Twenty seven solid iron spheres, each of radius r and surface area S are melted to form a sphere with surface area S’. Find the radius r’ of the new sphere.

Answer 1

Hint: To find the radius r’, we find the volume of the new sphere and then we find the volume of 27 old spheres. Then we equate them to find r’.

Complete step-by-step answer:

We know that
Surface area of sphere =$4\pi {{\text{r}}^2}{\text{ sq units}}$ and
Volume of the sphere = $\dfrac{4}{3}\pi {{\text{r}}^3}{\text{ cubic units}}$

Given Data, r be the radius of each solid iron sphere and r' the radius of new solid iron sphere, then

Volume of new sphere = $\dfrac{4}{3}\pi {\text{r}}{{\text{'}}^3}{\text{ cubic units}}$

Volume of old sphere = $\dfrac{4}{3}\pi {{\text{r}}^3}{\text{ cubic units}}$

Now, volume of 27 solid sphere of radius r = 27 × $\dfrac{4}{3}\pi {{\text{r}}^3}{\text{ cubic units}}$ = $36\pi {{\text{r}}^3}{\text{ cubic units}}$

 Given, 27 solid iron spheres are melted to form a new sphere with radius r'.
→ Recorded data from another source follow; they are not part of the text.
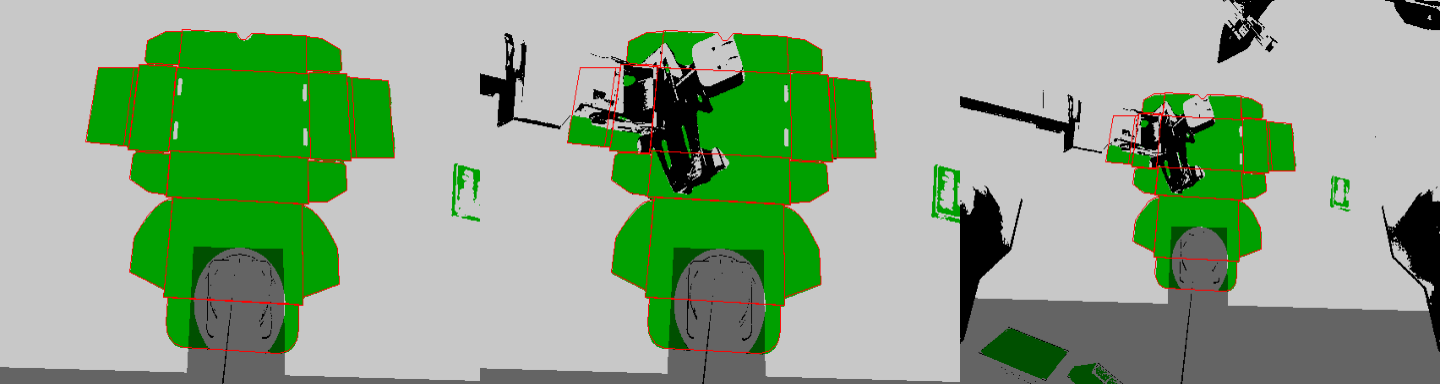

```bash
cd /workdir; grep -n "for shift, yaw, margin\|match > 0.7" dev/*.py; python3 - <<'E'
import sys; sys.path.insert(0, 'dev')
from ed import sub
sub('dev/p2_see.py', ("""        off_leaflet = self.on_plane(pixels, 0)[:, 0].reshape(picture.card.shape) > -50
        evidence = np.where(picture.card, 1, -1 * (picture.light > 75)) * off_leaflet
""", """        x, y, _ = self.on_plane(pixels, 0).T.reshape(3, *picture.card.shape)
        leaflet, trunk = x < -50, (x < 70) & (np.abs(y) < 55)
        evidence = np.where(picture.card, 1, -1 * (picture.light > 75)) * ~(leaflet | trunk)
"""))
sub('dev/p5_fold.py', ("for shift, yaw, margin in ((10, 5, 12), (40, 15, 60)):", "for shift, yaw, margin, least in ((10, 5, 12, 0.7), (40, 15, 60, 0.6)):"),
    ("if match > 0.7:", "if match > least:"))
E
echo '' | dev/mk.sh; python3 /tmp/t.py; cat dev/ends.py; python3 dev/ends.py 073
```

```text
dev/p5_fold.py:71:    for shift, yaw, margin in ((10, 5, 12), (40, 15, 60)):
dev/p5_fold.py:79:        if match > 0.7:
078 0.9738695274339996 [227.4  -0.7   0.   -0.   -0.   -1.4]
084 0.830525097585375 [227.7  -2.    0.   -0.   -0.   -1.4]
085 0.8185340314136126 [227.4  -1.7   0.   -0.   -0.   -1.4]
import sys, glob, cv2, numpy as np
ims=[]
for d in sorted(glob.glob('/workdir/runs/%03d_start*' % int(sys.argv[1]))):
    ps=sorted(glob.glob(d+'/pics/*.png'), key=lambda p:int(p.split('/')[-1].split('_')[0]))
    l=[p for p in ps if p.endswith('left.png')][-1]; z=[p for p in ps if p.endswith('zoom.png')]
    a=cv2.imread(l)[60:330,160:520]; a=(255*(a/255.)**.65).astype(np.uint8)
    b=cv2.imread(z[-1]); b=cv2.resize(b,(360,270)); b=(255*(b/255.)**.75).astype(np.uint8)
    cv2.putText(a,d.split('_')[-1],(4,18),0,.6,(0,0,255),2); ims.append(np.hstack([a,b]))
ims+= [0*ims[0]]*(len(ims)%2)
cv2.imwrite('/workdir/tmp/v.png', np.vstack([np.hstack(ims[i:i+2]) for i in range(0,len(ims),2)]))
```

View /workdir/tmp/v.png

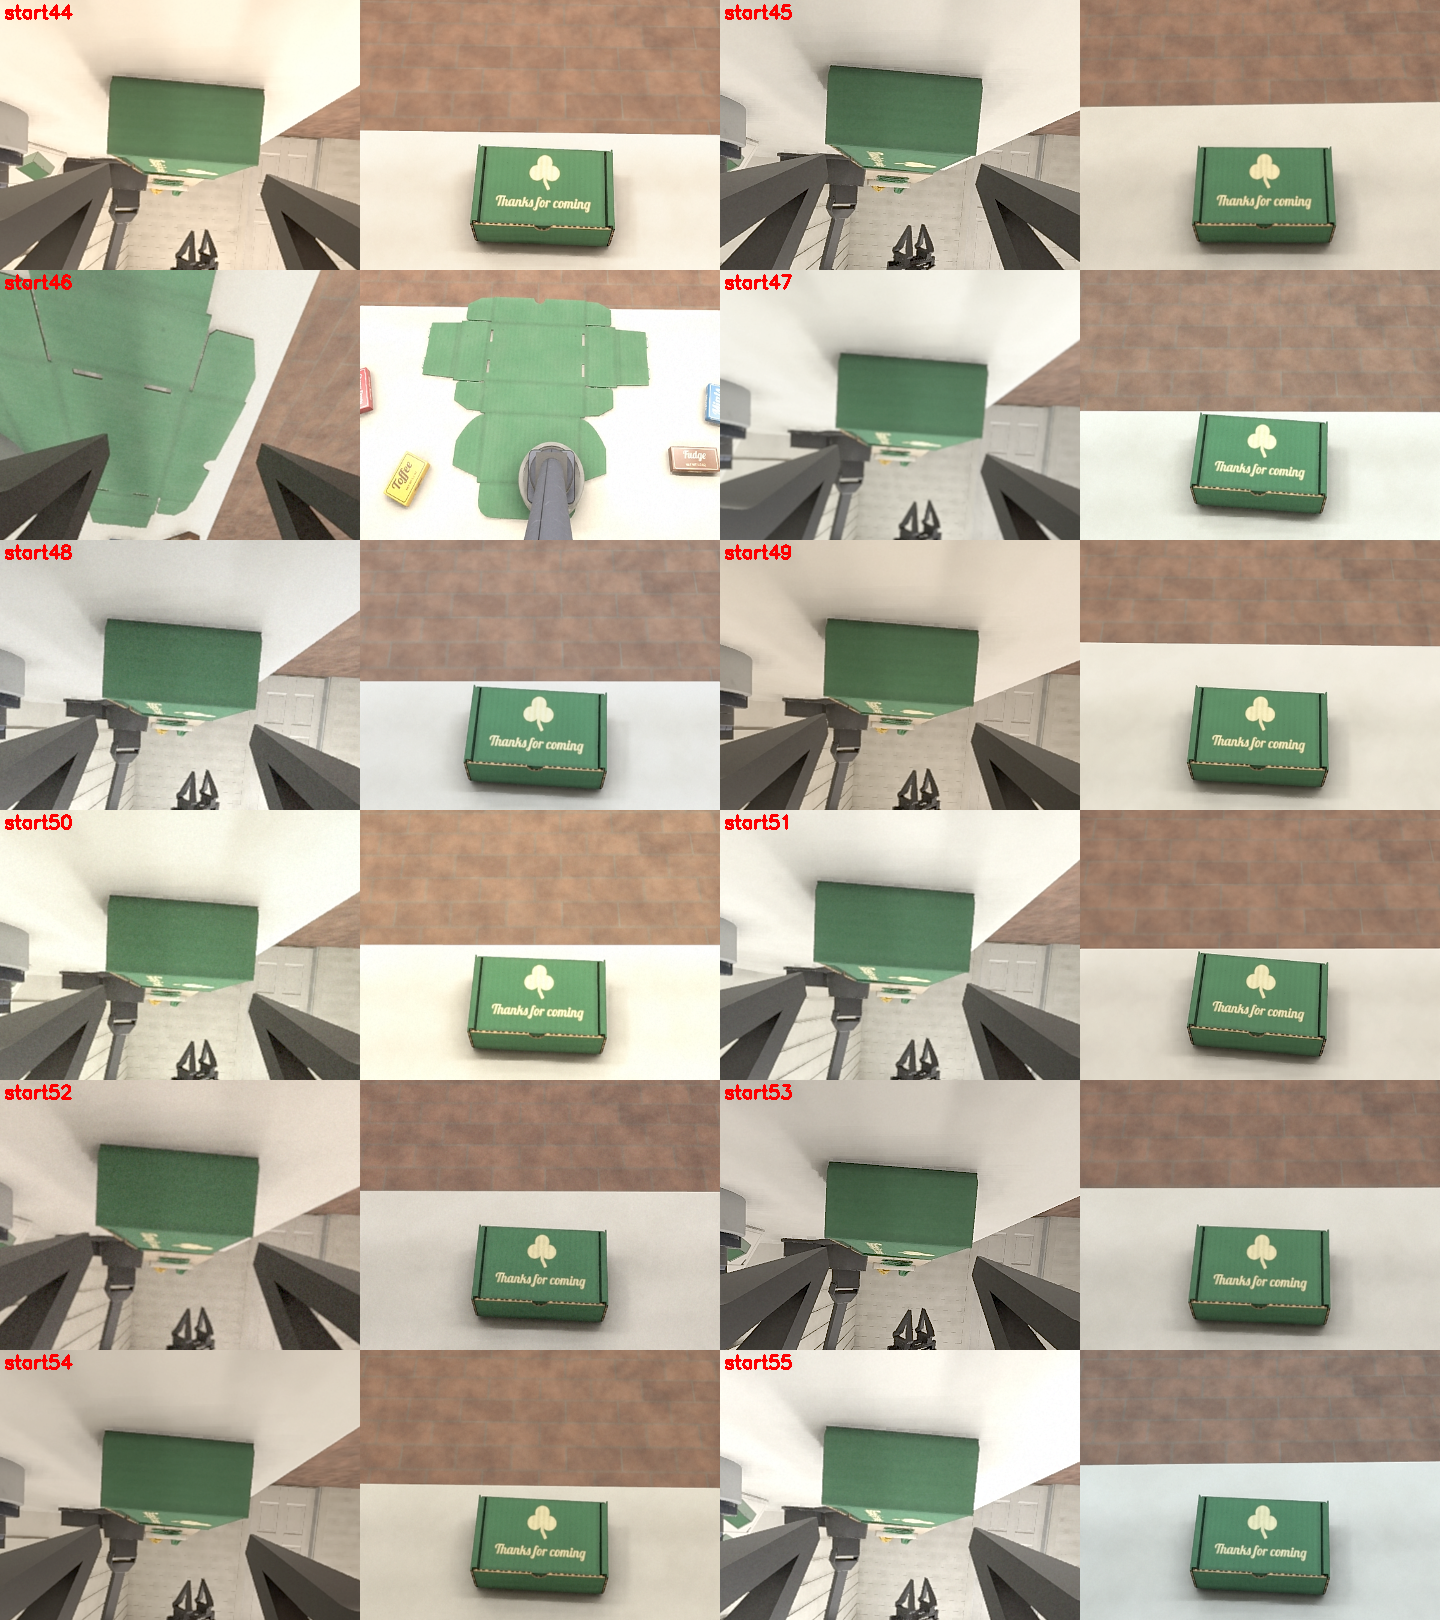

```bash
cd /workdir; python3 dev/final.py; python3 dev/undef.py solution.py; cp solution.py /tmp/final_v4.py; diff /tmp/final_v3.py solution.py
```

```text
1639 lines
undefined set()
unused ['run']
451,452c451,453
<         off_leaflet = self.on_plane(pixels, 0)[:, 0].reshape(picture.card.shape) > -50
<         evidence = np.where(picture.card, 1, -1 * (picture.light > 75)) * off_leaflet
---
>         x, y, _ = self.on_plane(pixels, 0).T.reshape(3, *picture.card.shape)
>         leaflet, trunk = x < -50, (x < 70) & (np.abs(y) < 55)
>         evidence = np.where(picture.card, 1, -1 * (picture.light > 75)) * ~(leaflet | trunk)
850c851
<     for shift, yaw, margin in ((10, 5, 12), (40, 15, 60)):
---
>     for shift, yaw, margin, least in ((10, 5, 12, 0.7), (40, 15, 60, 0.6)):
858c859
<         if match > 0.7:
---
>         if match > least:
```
Hence, volume of new sphere with radius r’ = Volume of 27 old spheres of radius r

⟹$\dfrac{4}{3}\pi {\text{r}}{{\text{'}}^3}{\text{ cubic units}}$ = $36\pi {{\text{r}}^3}{\text{ cubic units}}$
$
   \Rightarrow \dfrac{4}{3}\pi {\text{r}}{{\text{'}}^3} = {\text{ 36}}\pi {{\text{r}}^3} \\
   \Rightarrow {\text{r}}{{\text{'}}^3} = {\text{ 27}}{{\text{r}}^3} \\
   \Rightarrow {\text{r' = 3r}} \\
$
Hence, radius r' of the new sphere = 3r

Note: The key in solving such problems is to know that the volume of a new sphere with radius r’ is equal to the volume of 27 solid spheres of radius r. whenever one shape is melted to the other the volume remains constant. Surface area occupies two dimensional space hence it is measured in square units, whereas volume occupies a three dimensional space so it is measured in cubic units.